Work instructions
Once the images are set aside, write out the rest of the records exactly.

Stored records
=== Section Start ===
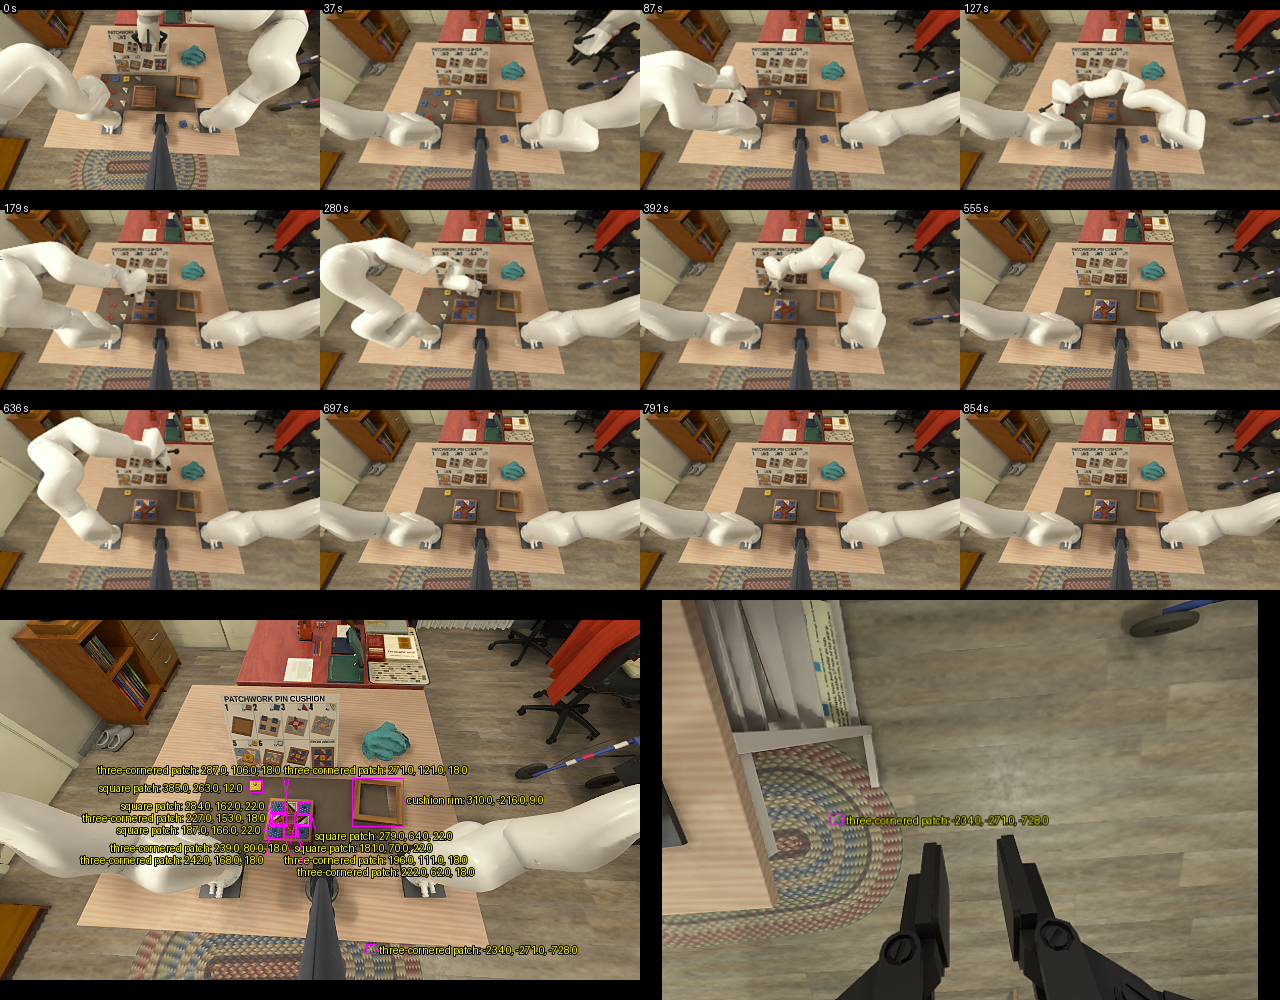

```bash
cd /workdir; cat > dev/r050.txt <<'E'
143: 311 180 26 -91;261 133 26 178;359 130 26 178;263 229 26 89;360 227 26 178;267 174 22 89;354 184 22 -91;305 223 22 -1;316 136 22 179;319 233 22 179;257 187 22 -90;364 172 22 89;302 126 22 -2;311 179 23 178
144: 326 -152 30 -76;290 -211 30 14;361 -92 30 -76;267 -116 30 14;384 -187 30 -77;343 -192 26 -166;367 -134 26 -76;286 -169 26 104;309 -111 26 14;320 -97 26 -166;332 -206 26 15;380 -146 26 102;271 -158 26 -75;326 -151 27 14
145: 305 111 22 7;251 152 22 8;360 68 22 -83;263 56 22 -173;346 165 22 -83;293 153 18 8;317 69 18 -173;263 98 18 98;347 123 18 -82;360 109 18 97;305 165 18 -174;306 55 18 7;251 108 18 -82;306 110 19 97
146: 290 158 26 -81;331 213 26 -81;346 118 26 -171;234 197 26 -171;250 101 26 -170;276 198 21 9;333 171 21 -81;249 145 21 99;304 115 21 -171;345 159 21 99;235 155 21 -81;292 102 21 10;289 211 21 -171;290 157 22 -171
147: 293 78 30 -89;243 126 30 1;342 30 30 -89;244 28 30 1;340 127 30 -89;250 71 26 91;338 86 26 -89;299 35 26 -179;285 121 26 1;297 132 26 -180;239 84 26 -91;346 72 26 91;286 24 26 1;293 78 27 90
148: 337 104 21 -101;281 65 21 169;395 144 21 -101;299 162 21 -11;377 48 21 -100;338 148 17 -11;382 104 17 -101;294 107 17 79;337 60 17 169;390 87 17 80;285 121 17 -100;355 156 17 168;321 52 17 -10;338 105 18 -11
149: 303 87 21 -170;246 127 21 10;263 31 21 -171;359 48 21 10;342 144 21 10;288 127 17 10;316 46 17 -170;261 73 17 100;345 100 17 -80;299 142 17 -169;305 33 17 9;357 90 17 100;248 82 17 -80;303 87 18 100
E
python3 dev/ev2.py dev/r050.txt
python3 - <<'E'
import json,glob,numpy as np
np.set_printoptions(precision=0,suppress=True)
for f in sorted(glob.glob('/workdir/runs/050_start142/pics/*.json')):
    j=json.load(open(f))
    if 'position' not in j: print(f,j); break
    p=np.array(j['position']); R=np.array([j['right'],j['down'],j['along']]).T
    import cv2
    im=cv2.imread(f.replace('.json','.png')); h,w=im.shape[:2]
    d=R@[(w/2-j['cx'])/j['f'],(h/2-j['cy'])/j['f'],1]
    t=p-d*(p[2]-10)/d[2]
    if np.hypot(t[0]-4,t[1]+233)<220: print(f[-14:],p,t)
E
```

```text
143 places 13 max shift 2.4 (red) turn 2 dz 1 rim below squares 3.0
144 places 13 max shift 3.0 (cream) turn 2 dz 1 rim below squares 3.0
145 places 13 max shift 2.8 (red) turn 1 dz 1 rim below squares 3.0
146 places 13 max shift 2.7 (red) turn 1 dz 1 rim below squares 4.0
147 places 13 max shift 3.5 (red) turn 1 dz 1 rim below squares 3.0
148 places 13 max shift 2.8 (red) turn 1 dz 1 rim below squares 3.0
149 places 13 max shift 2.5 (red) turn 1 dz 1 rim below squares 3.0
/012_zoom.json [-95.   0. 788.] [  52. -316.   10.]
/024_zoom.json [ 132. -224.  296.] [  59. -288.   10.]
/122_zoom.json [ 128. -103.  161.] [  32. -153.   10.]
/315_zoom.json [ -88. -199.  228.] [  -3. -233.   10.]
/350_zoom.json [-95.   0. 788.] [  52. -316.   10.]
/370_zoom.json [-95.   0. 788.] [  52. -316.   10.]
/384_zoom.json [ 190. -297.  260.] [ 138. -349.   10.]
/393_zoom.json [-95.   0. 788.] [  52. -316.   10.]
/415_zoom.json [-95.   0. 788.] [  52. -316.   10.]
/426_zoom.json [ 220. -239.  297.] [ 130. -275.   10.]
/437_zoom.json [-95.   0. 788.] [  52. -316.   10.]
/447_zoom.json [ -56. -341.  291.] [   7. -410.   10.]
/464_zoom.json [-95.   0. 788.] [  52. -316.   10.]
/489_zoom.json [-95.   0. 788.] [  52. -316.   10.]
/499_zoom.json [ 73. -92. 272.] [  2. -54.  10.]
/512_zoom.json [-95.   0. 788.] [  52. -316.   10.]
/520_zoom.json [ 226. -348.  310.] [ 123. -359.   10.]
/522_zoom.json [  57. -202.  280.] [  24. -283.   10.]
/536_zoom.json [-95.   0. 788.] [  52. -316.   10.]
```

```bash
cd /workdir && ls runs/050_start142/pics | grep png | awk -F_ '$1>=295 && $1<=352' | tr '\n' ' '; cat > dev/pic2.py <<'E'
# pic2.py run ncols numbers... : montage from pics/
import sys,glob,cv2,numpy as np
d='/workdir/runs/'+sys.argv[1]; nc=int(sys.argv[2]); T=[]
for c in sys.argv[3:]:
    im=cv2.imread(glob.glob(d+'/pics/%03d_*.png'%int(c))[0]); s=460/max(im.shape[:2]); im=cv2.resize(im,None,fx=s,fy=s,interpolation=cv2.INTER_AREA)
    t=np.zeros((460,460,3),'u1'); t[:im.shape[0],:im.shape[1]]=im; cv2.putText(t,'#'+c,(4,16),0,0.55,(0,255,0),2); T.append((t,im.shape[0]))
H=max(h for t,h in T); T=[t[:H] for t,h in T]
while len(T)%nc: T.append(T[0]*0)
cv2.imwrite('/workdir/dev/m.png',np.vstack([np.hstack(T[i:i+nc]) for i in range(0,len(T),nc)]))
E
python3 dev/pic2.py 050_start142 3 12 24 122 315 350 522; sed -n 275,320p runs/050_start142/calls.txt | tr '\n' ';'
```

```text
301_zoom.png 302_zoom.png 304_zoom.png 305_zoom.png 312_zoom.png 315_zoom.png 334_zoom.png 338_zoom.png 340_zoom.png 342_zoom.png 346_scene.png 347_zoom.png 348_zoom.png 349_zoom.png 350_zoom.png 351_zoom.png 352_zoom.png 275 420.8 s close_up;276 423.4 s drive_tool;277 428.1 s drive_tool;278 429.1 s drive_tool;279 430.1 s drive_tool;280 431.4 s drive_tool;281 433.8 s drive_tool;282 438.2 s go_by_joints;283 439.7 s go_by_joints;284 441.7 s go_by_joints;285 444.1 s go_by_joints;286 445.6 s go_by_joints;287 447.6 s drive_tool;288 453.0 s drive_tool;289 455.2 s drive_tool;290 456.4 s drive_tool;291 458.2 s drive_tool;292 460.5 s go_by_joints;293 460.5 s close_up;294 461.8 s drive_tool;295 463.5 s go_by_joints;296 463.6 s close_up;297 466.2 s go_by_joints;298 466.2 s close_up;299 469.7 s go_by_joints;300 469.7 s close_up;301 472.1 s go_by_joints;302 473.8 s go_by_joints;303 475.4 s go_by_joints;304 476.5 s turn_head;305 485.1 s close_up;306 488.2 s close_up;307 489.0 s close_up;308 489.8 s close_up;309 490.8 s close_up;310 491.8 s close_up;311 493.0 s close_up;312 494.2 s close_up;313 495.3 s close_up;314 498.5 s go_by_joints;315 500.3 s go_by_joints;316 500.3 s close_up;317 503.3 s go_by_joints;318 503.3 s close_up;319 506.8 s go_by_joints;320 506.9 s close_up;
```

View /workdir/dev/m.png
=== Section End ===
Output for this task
```bash
cd /workdir; cat > dev/r050.txt <<'E'
143: 311 180 26 -91;261 133 26 178;359 130 26 178;263 229 26 89;360 227 26 178;267 174 22 89;354 184 22 -91;305 223 22 -1;316 136 22 179;319 233 22 179;257 187 22 -90;364 172 22 89;302 126 22 -2;311 179 23 178
144: 326 -152 30 -76;290 -211 30 14;361 -92 30 -76;267 -116 30 14;384 -187 30 -77;343 -192 26 -166;367 -134 26 -76;286 -169 26 104;309 -111 26 14;320 -97 26 -166;332 -206 26 15;380 -146 26 102;271 -158 26 -75;326 -151 27 14
145: 305 111 22 7;251 152 22 8;360 68 22 -83;263 56 22 -173;346 165 22 -83;293 153 18 8;317 69 18 -173;263 98 18 98;347 123 18 -82;360 109 18 97;305 165 18 -174;306 55 18 7;251 108 18 -82;306 110 19 97
146: 290 158 26 -81;331 213 26 -81;346 118 26 -171;234 197 26 -171;250 101 26 -170;276 198 21 9;333 171 21 -81;249 145 21 99;304 115 21 -171;345 159 21 99;235 155 21 -81;292 102 21 10;289 211 21 -171;290 157 22 -171
147: 293 78 30 -89;243 126 30 1;342 30 30 -89;244 28 30 1;340 127 30 -89;250 71 26 91;338 86 26 -89;299 35 26 -179;285 121 26 1;297 132 26 -180;239 84 26 -91;346 72 26 91;286 24 26 1;293 78 27 90
148: 337 104 21 -101;281 65 21 169;395 144 21 -101;299 162 21 -11;377 48 21 -100;338 148 17 -11;382 104 17 -101;294 107 17 79;337 60 17 169;390 87 17 80;285 121 17 -100;355 156 17 168;321 52 17 -10;338 105 18 -11
149: 303 87 21 -170;246 127 21 10;263 31 21 -171;359 48 21 10;342 144 21 10;288 127 17 10;316 46 17 -170;261 73 17 100;345 100 17 -80;299 142 17 -169;305 33 17 9;357 90 17 100;248 82 17 -80;303 87 18 100
E
python3 dev/ev2.py dev/r050.txt
python3 - <<'E'
import json,glob,numpy as np
np.set_printoptions(precision=0,suppress=True)
for f in sorted(glob.glob('/workdir/runs/050_start142/pics/*.json')):
    j=json.load(open(f))
    if 'position' not in j: print(f,j); break
    p=np.array(j['position']); R=np.array([j['right'],j['down'],j['along']]).T
    import cv2
    im=cv2.imread(f.replace('.json','.png')); h,w=im.shape[:2]
    d=R@[(w/2-j['cx'])/j['f'],(h/2-j['cy'])/j['f'],1]
    t=p-d*(p[2]-10)/d[2]
    if np.hypot(t[0]-4,t[1]+233)<220: print(f[-14:],p,t)
E
```

```text
143 places 13 max shift 2.4 (red) turn 2 dz 1 rim below squares 3.0
144 places 13 max shift 3.0 (cream) turn 2 dz 1 rim below squares 3.0
145 places 13 max shift 2.8 (red) turn 1 dz 1 rim below squares 3.0
146 places 13 max shift 2.7 (red) turn 1 dz 1 rim below squares 4.0
147 places 13 max shift 3.5 (red) turn 1 dz 1 rim below squares 3.0
148 places 13 max shift 2.8 (red) turn 1 dz 1 rim below squares 3.0
149 places 13 max shift 2.5 (red) turn 1 dz 1 rim below squares 3.0
/012_zoom.json [-95.   0. 788.] [  52. -316.   10.]
/024_zoom.json [ 132. -224.  296.] [  59. -288.   10.]
/122_zoom.json [ 128. -103.  161.] [  32. -153.   10.]
/315_zoom.json [ -88. -199.  228.] [  -3. -233.   10.]
/350_zoom.json [-95.   0. 788.] [  52. -316.   10.]
/370_zoom.json [-95.   0. 788.] [  52. -316.   10.]
/384_zoom.json [ 190. -297.  260.] [ 138. -349.   10.]
/393_zoom.json [-95.   0. 788.] [  52. -316.   10.]
/415_zoom.json [-95.   0. 788.] [  52. -316.   10.]
/426_zoom.json [ 220. -239.  297.] [ 130. -275.   10.]
/437_zoom.json [-95.   0. 788.] [  52. -316.   10.]
/447_zoom.json [ -56. -341.  291.] [   7. -410.   10.]
/464_zoom.json [-95.   0. 788.] [  52. -316.   10.]
/489_zoom.json [-95.   0. 788.] [  52. -316.   10.]
/499_zoom.json [ 73. -92. 272.] [  2. -54.  10.]
/512_zoom.json [-95.   0. 788.] [  52. -316.   10.]
/520_zoom.json [ 226. -348.  310.] [ 123. -359.   10.]
/522_zoom.json [  57. -202.  280.] [  24. -283.   10.]
/536_zoom.json [-95.   0. 788.] [  52. -316.   10.]
```

```bash
cd /workdir && ls runs/050_start142/pics | grep png | awk -F_ '$1>=295 && $1<=352' | tr '\n' ' '; cat > dev/pic2.py <<'E'
# pic2.py run ncols numbers... : montage from pics/
import sys,glob,cv2,numpy as np
d='/workdir/runs/'+sys.argv[1]; nc=int(sys.argv[2]); T=[]
for c in sys.argv[3:]:
    im=cv2.imread(glob.glob(d+'/pics/%03d_*.png'%int(c))[0]); s=460/max(im.shape[:2]); im=cv2.resize(im,None,fx=s,fy=s,interpolation=cv2.INTER_AREA)
    t=np.zeros((460,460,3),'u1'); t[:im.shape[0],:im.shape[1]]=im; cv2.putText(t,'#'+c,(4,16),0,0.55,(0,255,0),2); T.append((t,im.shape[0]))
H=max(h for t,h in T); T=[t[:H] for t,h in T]
while len(T)%nc: T.append(T[0]*0)
cv2.imwrite('/workdir/dev/m.png',np.vstack([np.hstack(T[i:i+nc]) for i in range(0,len(T),nc)]))
E
python3 dev/pic2.py 050_start142 3 12 24 122 315 350 522; sed -n 275,320p runs/050_start142/calls.txt | tr '\n' ';'
```

```text
301_zoom.png 302_zoom.png 304_zoom.png 305_zoom.png 312_zoom.png 315_zoom.png 334_zoom.png 338_zoom.png 340_zoom.png 342_zoom.png 346_scene.png 347_zoom.png 348_zoom.png 349_zoom.png 350_zoom.png 351_zoom.png 352_zoom.png 275 420.8 s close_up;276 423.4 s drive_tool;277 428.1 s drive_tool;278 429.1 s drive_tool;279 430.1 s drive_tool;280 431.4 s drive_tool;281 433.8 s drive_tool;282 438.2 s go_by_joints;283 439.7 s go_by_joints;284 441.7 s go_by_joints;285 444.1 s go_by_joints;286 445.6 s go_by_joints;287 447.6 s drive_tool;288 453.0 s drive_tool;289 455.2 s drive_tool;290 456.4 s drive_tool;291 458.2 s drive_tool;292 460.5 s go_by_joints;293 460.5 s close_up;294 461.8 s drive_tool;295 463.5 s go_by_joints;296 463.6 s close_up;297 466.2 s go_by_joints;298 466.2 s close_up;299 469.7 s go_by_joints;300 469.7 s close_up;301 472.1 s go_by_joints;302 473.8 s go_by_joints;303 475.4 s go_by_joints;304 476.5 s turn_head;305 485.1 s close_up;306 488.2 s close_up;307 489.0 s close_up;308 489.8 s close_up;309 490.8 s close_up;310 491.8 s close_up;311 493.0 s close_up;312 494.2 s close_up;313 495.3 s close_up;314 498.5 s go_by_joints;315 500.3 s go_by_joints;316 500.3 s close_up;317 503.3 s go_by_joints;318 503.3 s close_up;319 506.8 s go_by_joints;320 506.9 s close_up;
```

View /workdir/dev/m.png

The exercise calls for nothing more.